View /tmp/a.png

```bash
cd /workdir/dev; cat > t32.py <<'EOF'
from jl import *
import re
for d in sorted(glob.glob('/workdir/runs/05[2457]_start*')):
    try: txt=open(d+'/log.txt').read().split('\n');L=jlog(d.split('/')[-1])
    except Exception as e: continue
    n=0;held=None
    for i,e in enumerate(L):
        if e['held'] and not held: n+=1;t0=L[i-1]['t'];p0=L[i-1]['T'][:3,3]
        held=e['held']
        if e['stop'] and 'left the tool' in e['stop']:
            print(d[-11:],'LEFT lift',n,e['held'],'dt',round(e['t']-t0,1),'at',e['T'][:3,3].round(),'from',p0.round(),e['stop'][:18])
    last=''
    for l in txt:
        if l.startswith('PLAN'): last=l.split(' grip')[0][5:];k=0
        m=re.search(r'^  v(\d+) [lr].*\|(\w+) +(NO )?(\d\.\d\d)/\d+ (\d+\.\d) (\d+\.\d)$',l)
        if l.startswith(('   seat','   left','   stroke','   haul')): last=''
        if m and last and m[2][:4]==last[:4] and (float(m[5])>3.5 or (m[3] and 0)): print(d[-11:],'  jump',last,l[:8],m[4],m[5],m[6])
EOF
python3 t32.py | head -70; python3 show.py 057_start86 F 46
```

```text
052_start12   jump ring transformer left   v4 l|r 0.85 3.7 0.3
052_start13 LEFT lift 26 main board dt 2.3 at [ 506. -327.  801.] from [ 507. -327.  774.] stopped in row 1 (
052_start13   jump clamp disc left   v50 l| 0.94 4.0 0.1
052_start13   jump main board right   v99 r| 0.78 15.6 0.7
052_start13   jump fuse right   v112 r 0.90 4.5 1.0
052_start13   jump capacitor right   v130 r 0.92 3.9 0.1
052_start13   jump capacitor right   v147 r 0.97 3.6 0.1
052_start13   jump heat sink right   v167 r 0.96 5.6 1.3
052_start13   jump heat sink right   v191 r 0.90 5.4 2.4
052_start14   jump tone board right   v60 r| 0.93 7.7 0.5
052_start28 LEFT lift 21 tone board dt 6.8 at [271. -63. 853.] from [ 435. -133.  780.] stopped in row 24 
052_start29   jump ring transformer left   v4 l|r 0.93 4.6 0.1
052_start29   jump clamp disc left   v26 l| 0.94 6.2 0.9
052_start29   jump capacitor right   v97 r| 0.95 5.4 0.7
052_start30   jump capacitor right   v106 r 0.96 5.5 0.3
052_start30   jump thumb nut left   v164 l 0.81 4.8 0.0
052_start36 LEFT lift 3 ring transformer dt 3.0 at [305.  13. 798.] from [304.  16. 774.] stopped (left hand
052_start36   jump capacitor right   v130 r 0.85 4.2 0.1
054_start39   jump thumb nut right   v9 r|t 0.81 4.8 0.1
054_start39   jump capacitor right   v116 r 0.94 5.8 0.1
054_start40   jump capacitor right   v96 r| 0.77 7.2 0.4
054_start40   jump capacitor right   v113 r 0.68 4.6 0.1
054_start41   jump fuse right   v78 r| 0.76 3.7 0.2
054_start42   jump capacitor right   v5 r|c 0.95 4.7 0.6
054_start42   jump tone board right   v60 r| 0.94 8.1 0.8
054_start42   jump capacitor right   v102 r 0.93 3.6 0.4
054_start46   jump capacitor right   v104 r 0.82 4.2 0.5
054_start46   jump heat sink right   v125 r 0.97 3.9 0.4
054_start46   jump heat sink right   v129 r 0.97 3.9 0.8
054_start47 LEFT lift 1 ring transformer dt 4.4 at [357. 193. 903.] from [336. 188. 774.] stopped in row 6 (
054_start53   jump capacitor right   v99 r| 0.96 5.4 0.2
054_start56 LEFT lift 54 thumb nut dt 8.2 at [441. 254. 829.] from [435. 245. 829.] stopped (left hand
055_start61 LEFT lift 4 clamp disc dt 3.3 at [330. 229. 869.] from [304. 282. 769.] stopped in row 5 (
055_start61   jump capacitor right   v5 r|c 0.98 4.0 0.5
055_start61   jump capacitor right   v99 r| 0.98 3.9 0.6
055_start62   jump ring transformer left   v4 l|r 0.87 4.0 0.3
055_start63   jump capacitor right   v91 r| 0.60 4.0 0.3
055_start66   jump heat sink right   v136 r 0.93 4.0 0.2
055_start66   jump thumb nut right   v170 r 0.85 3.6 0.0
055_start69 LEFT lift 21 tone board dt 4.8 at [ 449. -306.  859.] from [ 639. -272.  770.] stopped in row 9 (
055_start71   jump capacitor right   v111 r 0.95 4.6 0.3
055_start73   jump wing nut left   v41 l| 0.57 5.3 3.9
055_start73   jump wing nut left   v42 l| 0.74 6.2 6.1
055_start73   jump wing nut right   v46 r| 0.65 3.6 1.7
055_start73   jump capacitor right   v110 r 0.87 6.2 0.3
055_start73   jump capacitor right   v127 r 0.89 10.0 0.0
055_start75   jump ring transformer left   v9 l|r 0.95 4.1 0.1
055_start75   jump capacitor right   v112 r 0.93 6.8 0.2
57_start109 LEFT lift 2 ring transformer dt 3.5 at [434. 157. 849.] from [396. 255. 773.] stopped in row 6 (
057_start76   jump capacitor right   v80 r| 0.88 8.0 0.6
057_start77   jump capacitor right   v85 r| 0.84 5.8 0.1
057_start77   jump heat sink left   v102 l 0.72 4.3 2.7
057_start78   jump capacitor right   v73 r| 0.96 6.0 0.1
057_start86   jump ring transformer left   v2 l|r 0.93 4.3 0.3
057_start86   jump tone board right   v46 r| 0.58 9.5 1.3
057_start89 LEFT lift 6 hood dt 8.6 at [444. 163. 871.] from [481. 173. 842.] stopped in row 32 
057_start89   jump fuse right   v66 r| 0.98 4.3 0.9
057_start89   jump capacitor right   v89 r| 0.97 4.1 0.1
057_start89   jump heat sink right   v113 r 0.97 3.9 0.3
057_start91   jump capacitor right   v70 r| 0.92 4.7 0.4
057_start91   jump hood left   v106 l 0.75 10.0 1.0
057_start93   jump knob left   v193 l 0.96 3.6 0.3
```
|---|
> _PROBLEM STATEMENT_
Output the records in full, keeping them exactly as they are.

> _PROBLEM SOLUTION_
View /tmp/a.png

```bash
cd /workdir/dev; cat > t32.py <<'EOF'
from jl import *
import re
for d in sorted(glob.glob('/workdir/runs/05[2457]_start*')):
    try: txt=open(d+'/log.txt').read().split('\n');L=jlog(d.split('/')[-1])
    except Exception as e: continue
    n=0;held=None
    for i,e in enumerate(L):
        if e['held'] and not held: n+=1;t0=L[i-1]['t'];p0=L[i-1]['T'][:3,3]
        held=e['held']
        if e['stop'] and 'left the tool' in e['stop']:
            print(d[-11:],'LEFT lift',n,e['held'],'dt',round(e['t']-t0,1),'at',e['T'][:3,3].round(),'from',p0.round(),e['stop'][:18])
    last=''
    for l in txt:
        if l.startswith('PLAN'): last=l.split(' grip')[0][5:];k=0
        m=re.search(r'^  v(\d+) [lr].*\|(\w+) +(NO )?(\d\.\d\d)/\d+ (\d+\.\d) (\d+\.\d)$',l)
        if l.startswith(('   seat','   left','   stroke','   haul')): last=''
        if m and last and m[2][:4]==last[:4] and (float(m[5])>3.5 or (m[3] and 0)): print(d[-11:],'  jump',last,l[:8],m[4],m[5],m[6])
EOF
python3 t32.py | head -70; python3 show.py 057_start86 F 46
```

```text
052_start12   jump ring transformer left   v4 l|r 0.85 3.7 0.3
052_start13 LEFT lift 26 main board dt 2.3 at [ 506. -327.  801.] from [ 507. -327.  774.] stopped in row 1 (
052_start13   jump clamp disc left   v50 l| 0.94 4.0 0.1
052_start13   jump main board right   v99 r| 0.78 15.6 0.7
052_start13   jump fuse right   v112 r 0.90 4.5 1.0
052_start13   jump capacitor right   v130 r 0.92 3.9 0.1
052_start13   jump capacitor right   v147 r 0.97 3.6 0.1
052_start13   jump heat sink right   v167 r 0.96 5.6 1.3
052_start13   jump heat sink right   v191 r 0.90 5.4 2.4
052_start14   jump tone board right   v60 r| 0.93 7.7 0.5
052_start28 LEFT lift 21 tone board dt 6.8 at [271. -63. 853.] from [ 435. -133.  780.] stopped in row 24 
052_start29   jump ring transformer left   v4 l|r 0.93 4.6 0.1
052_start29   jump clamp disc left   v26 l| 0.94 6.2 0.9
052_start29   jump capacitor right   v97 r| 0.95 5.4 0.7
052_start30   jump capacitor right   v106 r 0.96 5.5 0.3
052_start30   jump thumb nut left   v164 l 0.81 4.8 0.0
052_start36 LEFT lift 3 ring transformer dt 3.0 at [305.  13. 798.] from [304.  16. 774.] stopped (left hand
052_start36   jump capacitor right   v130 r 0.85 4.2 0.1
054_start39   jump thumb nut right   v9 r|t 0.81 4.8 0.1
054_start39   jump capacitor right   v116 r 0.94 5.8 0.1
054_start40   jump capacitor right   v96 r| 0.77 7.2 0.4
054_start40   jump capacitor right   v113 r 0.68 4.6 0.1
054_start41   jump fuse right   v78 r| 0.76 3.7 0.2
054_start42   jump capacitor right   v5 r|c 0.95 4.7 0.6
054_start42   jump tone board right   v60 r| 0.94 8.1 0.8
054_start42   jump capacitor right   v102 r 0.93 3.6 0.4
054_start46   jump capacitor right   v104 r 0.82 4.2 0.5
054_start46   jump heat sink right   v125 r 0.97 3.9 0.4
054_start46   jump heat sink right   v129 r 0.97 3.9 0.8
054_start47 LEFT lift 1 ring transformer dt 4.4 at [357. 193. 903.] from [336. 188. 774.] stopped in row 6 (
054_start53   jump capacitor right   v99 r| 0.96 5.4 0.2
054_start56 LEFT lift 54 thumb nut dt 8.2 at [441. 254. 829.] from [435. 245. 829.] stopped (left hand
055_start61 LEFT lift 4 clamp disc dt 3.3 at [330. 229. 869.] from [304. 282. 769.] stopped in row 5 (
055_start61   jump capacitor right   v5 r|c 0.98 4.0 0.5
055_start61   jump capacitor right   v99 r| 0.98 3.9 0.6
055_start62   jump ring transformer left   v4 l|r 0.87 4.0 0.3
055_start63   jump capacitor right   v91 r| 0.60 4.0 0.3
055_start66   jump heat sink right   v136 r 0.93 4.0 0.2
055_start66   jump thumb nut right   v170 r 0.85 3.6 0.0
055_start69 LEFT lift 21 tone board dt 4.8 at [ 449. -306.  859.] from [ 639. -272.  770.] stopped in row 9 (
055_start71   jump capacitor right   v111 r 0.95 4.6 0.3
055_start73   jump wing nut left   v41 l| 0.57 5.3 3.9
055_start73   jump wing nut left   v42 l| 0.74 6.2 6.1
055_start73   jump wing nut right   v46 r| 0.65 3.6 1.7
055_start73   jump capacitor right   v110 r 0.87 6.2 0.3
055_start73   jump capacitor right   v127 r 0.89 10.0 0.0
055_start75   jump ring transformer left   v9 l|r 0.95 4.1 0.1
055_start75   jump capacitor right   v112 r 0.93 6.8 0.2
57_start109 LEFT lift 2 ring transformer dt 3.5 at [434. 157. 849.] from [396. 255. 773.] stopped in row 6 (
057_start76   jump capacitor right   v80 r| 0.88 8.0 0.6
057_start77   jump capacitor right   v85 r| 0.84 5.8 0.1
057_start77   jump heat sink left   v102 l 0.72 4.3 2.7
057_start78   jump capacitor right   v73 r| 0.96 6.0 0.1
057_start86   jump ring transformer left   v2 l|r 0.93 4.3 0.3
057_start86   jump tone board right   v46 r| 0.58 9.5 1.3
057_start89 LEFT lift 6 hood dt 8.6 at [444. 163. 871.] from [481. 173. 842.] stopped in row 32 
057_start89   jump fuse right   v66 r| 0.98 4.3 0.9
057_start89   jump capacitor right   v89 r| 0.97 4.1 0.1
057_start89   jump heat sink right   v113 r 0.97 3.9 0.3
057_start91   jump capacitor right   v70 r| 0.92 4.7 0.4
057_start91   jump hood left   v106 l 0.75 10.0 1.0
057_start93   jump knob left   v193 l 0.96 3.6 0.3
```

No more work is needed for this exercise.